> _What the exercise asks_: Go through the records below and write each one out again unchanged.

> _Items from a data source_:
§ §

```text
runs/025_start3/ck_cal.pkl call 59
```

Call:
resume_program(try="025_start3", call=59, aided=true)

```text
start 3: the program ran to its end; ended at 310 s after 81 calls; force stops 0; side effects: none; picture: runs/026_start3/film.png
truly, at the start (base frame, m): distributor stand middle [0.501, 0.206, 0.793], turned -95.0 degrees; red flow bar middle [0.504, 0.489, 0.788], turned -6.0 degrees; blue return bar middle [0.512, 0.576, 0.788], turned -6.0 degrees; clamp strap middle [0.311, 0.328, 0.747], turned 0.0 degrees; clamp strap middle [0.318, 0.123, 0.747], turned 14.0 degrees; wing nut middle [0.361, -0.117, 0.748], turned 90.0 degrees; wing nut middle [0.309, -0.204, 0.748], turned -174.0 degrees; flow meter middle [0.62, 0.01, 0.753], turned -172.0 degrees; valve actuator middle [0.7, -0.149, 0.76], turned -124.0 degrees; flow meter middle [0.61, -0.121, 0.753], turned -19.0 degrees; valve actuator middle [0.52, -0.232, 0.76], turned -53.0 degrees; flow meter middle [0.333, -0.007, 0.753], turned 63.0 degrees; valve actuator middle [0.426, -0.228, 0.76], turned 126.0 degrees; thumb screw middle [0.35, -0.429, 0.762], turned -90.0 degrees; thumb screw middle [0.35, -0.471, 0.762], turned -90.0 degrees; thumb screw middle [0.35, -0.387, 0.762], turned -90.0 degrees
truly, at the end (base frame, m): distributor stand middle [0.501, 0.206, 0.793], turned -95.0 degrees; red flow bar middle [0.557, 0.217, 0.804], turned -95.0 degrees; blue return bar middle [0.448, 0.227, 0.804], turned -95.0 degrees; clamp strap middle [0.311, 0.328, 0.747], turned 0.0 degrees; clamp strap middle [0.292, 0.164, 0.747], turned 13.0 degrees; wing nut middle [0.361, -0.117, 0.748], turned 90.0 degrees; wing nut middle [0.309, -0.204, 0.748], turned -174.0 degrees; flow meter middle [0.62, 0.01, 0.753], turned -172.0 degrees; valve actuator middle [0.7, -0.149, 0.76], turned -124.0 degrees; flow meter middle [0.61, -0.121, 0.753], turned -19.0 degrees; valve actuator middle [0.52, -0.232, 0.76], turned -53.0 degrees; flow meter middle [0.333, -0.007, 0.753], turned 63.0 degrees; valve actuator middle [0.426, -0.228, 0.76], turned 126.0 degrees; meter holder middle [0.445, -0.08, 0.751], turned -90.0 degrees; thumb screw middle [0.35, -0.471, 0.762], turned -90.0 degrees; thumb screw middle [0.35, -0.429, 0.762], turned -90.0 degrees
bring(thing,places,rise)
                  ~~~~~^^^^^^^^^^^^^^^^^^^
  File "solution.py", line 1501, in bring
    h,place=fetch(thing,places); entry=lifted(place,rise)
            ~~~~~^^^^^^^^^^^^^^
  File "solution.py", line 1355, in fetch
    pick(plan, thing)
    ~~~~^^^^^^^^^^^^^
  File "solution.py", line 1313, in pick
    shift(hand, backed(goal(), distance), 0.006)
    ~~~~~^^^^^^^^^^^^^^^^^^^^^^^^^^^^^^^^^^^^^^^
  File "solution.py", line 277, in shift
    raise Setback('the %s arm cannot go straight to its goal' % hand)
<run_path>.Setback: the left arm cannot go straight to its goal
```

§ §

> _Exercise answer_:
```text
runs/025_start3/ck_cal.pkl call 59
```

Call:
resume_program(try="025_start3", call=59, aided=true)

```text
start 3: the program ran to its end; ended at 310 s after 81 calls; force stops 0; side effects: none; picture: runs/026_start3/film.png
truly, at the start (base frame, m): distributor stand middle [0.501, 0.206, 0.793], turned -95.0 degrees; red flow bar middle [0.504, 0.489, 0.788], turned -6.0 degrees; blue return bar middle [0.512, 0.576, 0.788], turned -6.0 degrees; clamp strap middle [0.311, 0.328, 0.747], turned 0.0 degrees; clamp strap middle [0.318, 0.123, 0.747], turned 14.0 degrees; wing nut middle [0.361, -0.117, 0.748], turned 90.0 degrees; wing nut middle [0.309, -0.204, 0.748], turned -174.0 degrees; flow meter middle [0.62, 0.01, 0.753], turned -172.0 degrees; valve actuator middle [0.7, -0.149, 0.76], turned -124.0 degrees; flow meter middle [0.61, -0.121, 0.753], turned -19.0 degrees; valve actuator middle [0.52, -0.232, 0.76], turned -53.0 degrees; flow meter middle [0.333, -0.007, 0.753], turned 63.0 degrees; valve actuator middle [0.426, -0.228, 0.76], turned 126.0 degrees; thumb screw middle [0.35, -0.429, 0.762], turned -90.0 degrees; thumb screw middle [0.35, -0.471, 0.762], turned -90.0 degrees; thumb screw middle [0.35, -0.387, 0.762], turned -90.0 degrees
truly, at the end (base frame, m): distributor stand middle [0.501, 0.206, 0.793], turned -95.0 degrees; red flow bar middle [0.557, 0.217, 0.804], turned -95.0 degrees; blue return bar middle [0.448, 0.227, 0.804], turned -95.0 degrees; clamp strap middle [0.311, 0.328, 0.747], turned 0.0 degrees; clamp strap middle [0.292, 0.164, 0.747], turned 13.0 degrees; wing nut middle [0.361, -0.117, 0.748], turned 90.0 degrees; wing nut middle [0.309, -0.204, 0.748], turned -174.0 degrees; flow meter middle [0.62, 0.01, 0.753], turned -172.0 degrees; valve actuator middle [0.7, -0.149, 0.76], turned -124.0 degrees; flow meter middle [0.61, -0.121, 0.753], turned -19.0 degrees; valve actuator middle [0.52, -0.232, 0.76], turned -53.0 degrees; flow meter middle [0.333, -0.007, 0.753], turned 63.0 degrees; valve actuator middle [0.426, -0.228, 0.76], turned 126.0 degrees; meter holder middle [0.445, -0.08, 0.751], turned -90.0 degrees; thumb screw middle [0.35, -0.471, 0.762], turned -90.0 degrees; thumb screw middle [0.35, -0.429, 0.762], turned -90.0 degrees
bring(thing,places,rise)
                  ~~~~~^^^^^^^^^^^^^^^^^^^
  File "solution.py", line 1501, in bring
    h,place=fetch(thing,places); entry=lifted(place,rise)
            ~~~~~^^^^^^^^^^^^^^
  File "solution.py", line 1355, in fetch
    pick(plan, thing)
    ~~~~^^^^^^^^^^^^^
  File "solution.py", line 1313, in pick
    shift(hand, backed(goal(), distance), 0.006)
    ~~~~~^^^^^^^^^^^^^^^^^^^^^^^^^^^^^^^^^^^^^^^
  File "solution.py", line 277, in shift
    raise Setback('the %s arm cannot go straight to its goal' % hand)
<run_path>.Setback: the left arm cannot go straight to its goal
```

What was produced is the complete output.